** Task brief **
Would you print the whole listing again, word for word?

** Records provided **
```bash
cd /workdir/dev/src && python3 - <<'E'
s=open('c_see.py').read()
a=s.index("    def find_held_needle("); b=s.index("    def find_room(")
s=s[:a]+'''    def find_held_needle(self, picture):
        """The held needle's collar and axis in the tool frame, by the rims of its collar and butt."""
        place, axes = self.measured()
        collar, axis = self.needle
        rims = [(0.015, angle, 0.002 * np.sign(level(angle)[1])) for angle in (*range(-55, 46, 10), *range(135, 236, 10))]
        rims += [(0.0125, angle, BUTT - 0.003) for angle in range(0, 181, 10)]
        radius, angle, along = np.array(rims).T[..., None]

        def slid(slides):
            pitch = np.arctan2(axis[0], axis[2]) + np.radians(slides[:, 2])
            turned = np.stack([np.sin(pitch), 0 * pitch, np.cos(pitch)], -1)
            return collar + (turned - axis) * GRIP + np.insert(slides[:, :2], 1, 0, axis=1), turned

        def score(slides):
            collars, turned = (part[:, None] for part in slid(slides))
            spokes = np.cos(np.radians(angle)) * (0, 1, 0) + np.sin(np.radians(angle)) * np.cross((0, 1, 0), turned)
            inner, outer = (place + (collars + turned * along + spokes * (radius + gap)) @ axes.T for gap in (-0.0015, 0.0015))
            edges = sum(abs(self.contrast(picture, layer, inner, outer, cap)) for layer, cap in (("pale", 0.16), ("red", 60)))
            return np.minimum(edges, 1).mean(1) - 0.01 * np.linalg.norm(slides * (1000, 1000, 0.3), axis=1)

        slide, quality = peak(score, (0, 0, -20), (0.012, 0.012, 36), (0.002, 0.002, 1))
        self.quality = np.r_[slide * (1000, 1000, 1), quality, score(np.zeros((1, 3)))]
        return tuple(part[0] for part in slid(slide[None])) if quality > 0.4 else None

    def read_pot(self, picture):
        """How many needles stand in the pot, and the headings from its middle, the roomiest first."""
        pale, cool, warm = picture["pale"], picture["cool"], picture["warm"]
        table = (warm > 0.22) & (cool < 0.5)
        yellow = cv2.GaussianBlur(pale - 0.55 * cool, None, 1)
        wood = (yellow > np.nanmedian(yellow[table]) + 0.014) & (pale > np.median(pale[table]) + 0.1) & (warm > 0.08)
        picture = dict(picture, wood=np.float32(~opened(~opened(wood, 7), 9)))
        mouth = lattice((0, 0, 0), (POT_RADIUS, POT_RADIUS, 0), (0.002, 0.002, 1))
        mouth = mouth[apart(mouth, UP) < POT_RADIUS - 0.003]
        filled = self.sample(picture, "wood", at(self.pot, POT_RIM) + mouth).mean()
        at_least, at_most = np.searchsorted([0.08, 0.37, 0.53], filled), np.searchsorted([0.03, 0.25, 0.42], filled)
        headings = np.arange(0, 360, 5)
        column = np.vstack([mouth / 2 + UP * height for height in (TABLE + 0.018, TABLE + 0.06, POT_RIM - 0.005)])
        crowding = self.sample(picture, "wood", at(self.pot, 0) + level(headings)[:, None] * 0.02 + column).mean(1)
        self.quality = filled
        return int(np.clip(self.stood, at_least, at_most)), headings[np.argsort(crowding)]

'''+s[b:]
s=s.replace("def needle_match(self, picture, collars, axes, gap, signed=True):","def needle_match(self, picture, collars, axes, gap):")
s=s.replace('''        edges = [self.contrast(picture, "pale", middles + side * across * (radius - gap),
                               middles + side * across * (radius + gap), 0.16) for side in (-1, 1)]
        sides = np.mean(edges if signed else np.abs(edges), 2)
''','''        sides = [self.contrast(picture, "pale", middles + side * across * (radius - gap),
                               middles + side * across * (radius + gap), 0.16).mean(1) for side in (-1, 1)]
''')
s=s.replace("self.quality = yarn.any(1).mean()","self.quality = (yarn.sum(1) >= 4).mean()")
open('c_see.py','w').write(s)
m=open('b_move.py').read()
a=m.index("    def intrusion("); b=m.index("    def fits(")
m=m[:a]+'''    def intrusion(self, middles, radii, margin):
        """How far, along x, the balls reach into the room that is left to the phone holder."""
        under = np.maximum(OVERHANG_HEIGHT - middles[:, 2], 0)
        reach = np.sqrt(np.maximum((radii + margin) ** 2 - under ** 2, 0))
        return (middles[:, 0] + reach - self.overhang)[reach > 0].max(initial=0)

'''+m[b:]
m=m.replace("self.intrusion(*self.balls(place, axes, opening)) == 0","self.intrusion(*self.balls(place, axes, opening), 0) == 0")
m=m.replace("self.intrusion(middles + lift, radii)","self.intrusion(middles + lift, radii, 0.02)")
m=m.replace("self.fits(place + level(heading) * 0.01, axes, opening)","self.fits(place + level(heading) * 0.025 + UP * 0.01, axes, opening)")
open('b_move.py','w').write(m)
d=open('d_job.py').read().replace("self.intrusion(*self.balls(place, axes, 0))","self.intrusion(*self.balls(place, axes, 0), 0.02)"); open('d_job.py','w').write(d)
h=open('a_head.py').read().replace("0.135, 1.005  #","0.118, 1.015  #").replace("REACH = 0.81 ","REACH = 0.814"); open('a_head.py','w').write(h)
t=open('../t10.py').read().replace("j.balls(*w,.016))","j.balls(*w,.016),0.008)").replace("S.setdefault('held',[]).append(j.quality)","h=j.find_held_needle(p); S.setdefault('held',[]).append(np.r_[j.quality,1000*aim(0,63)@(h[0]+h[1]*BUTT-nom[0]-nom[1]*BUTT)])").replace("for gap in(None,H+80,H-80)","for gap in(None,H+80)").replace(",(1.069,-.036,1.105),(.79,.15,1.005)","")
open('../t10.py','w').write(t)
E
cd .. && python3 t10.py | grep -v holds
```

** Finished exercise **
```bash
cd /workdir/dev/src && python3 - <<'E'
s=open('c_see.py').read()
a=s.index("    def find_held_needle("); b=s.index("    def find_room(")
s=s[:a]+'''    def find_held_needle(self, picture):
        """The held needle's collar and axis in the tool frame, by the rims of its collar and butt."""
        place, axes = self.measured()
        collar, axis = self.needle
        rims = [(0.015, angle, 0.002 * np.sign(level(angle)[1])) for angle in (*range(-55, 46, 10), *range(135, 236, 10))]
        rims += [(0.0125, angle, BUTT - 0.003) for angle in range(0, 181, 10)]
        radius, angle, along = np.array(rims).T[..., None]

        def slid(slides):
            pitch = np.arctan2(axis[0], axis[2]) + np.radians(slides[:, 2])
            turned = np.stack([np.sin(pitch), 0 * pitch, np.cos(pitch)], -1)
            return collar + (turned - axis) * GRIP + np.insert(slides[:, :2], 1, 0, axis=1), turned

        def score(slides):
            collars, turned = (part[:, None] for part in slid(slides))
            spokes = np.cos(np.radians(angle)) * (0, 1, 0) + np.sin(np.radians(angle)) * np.cross((0, 1, 0), turned)
            inner, outer = (place + (collars + turned * along + spokes * (radius + gap)) @ axes.T for gap in (-0.0015, 0.0015))
            edges = sum(abs(self.contrast(picture, layer, inner, outer, cap)) for layer, cap in (("pale", 0.16), ("red", 60)))
            return np.minimum(edges, 1).mean(1) - 0.01 * np.linalg.norm(slides * (1000, 1000, 0.3), axis=1)

        slide, quality = peak(score, (0, 0, -20), (0.012, 0.012, 36), (0.002, 0.002, 1))
        self.quality = np.r_[slide * (1000, 1000, 1), quality, score(np.zeros((1, 3)))]
        return tuple(part[0] for part in slid(slide[None])) if quality > 0.4 else None

    def read_pot(self, picture):
        """How many needles stand in the pot, and the headings from its middle, the roomiest first."""
        pale, cool, warm = picture["pale"], picture["cool"], picture["warm"]
        table = (warm > 0.22) & (cool < 0.5)
        yellow = cv2.GaussianBlur(pale - 0.55 * cool, None, 1)
        wood = (yellow > np.nanmedian(yellow[table]) + 0.014) & (pale > np.median(pale[table]) + 0.1) & (warm > 0.08)
        picture = dict(picture, wood=np.float32(~opened(~opened(wood, 7), 9)))
        mouth = lattice((0, 0, 0), (POT_RADIUS, POT_RADIUS, 0), (0.002, 0.002, 1))
        mouth = mouth[apart(mouth, UP) < POT_RADIUS - 0.003]
        filled = self.sample(picture, "wood", at(self.pot, POT_RIM) + mouth).mean()
        at_least, at_most = np.searchsorted([0.08, 0.37, 0.53], filled), np.searchsorted([0.03, 0.25, 0.42], filled)
        headings = np.arange(0, 360, 5)
        column = np.vstack([mouth / 2 + UP * height for height in (TABLE + 0.018, TABLE + 0.06, POT_RIM - 0.005)])
        crowding = self.sample(picture, "wood", at(self.pot, 0) + level(headings)[:, None] * 0.02 + column).mean(1)
        self.quality = filled
        return int(np.clip(self.stood, at_least, at_most)), headings[np.argsort(crowding)]

'''+s[b:]
s=s.replace("def needle_match(self, picture, collars, axes, gap, signed=True):","def needle_match(self, picture, collars, axes, gap):")
s=s.replace('''        edges = [self.contrast(picture, "pale", middles + side * across * (radius - gap),
                               middles + side * across * (radius + gap), 0.16) for side in (-1, 1)]
        sides = np.mean(edges if signed else np.abs(edges), 2)
''','''        sides = [self.contrast(picture, "pale", middles + side * across * (radius - gap),
                               middles + side * across * (radius + gap), 0.16).mean(1) for side in (-1, 1)]
''')
s=s.replace("self.quality = yarn.any(1).mean()","self.quality = (yarn.sum(1) >= 4).mean()")
open('c_see.py','w').write(s)
m=open('b_move.py').read()
a=m.index("    def intrusion("); b=m.index("    def fits(")
m=m[:a]+'''    def intrusion(self, middles, radii, margin):
        """How far, along x, the balls reach into the room that is left to the phone holder."""
        under = np.maximum(OVERHANG_HEIGHT - middles[:, 2], 0)
        reach = np.sqrt(np.maximum((radii + margin) ** 2 - under ** 2, 0))
        return (middles[:, 0] + reach - self.overhang)[reach > 0].max(initial=0)

'''+m[b:]
m=m.replace("self.intrusion(*self.balls(place, axes, opening)) == 0","self.intrusion(*self.balls(place, axes, opening), 0) == 0")
m=m.replace("self.intrusion(middles + lift, radii)","self.intrusion(middles + lift, radii, 0.02)")
m=m.replace("self.fits(place + level(heading) * 0.01, axes, opening)","self.fits(place + level(heading) * 0.025 + UP * 0.01, axes, opening)")
open('b_move.py','w').write(m)
d=open('d_job.py').read().replace("self.intrusion(*self.balls(place, axes, 0))","self.intrusion(*self.balls(place, axes, 0), 0.02)"); open('d_job.py','w').write(d)
h=open('a_head.py').read().replace("0.135, 1.005  #","0.118, 1.015  #").replace("REACH = 0.81 ","REACH = 0.814"); open('a_head.py','w').write(h)
t=open('../t10.py').read().replace("j.balls(*w,.016))","j.balls(*w,.016),0.008)").replace("S.setdefault('held',[]).append(j.quality)","h=j.find_held_needle(p); S.setdefault('held',[]).append(np.r_[j.quality,1000*aim(0,63)@(h[0]+h[1]*BUTT-nom[0]-nom[1]*BUTT)])").replace("for gap in(None,H+80,H-80)","for gap in(None,H+80)").replace(",(1.069,-.036,1.105),(.79,.15,1.005)","")
open('../t10.py','w').write(t)
E
cd .. && python3 t10.py | grep -v holds
```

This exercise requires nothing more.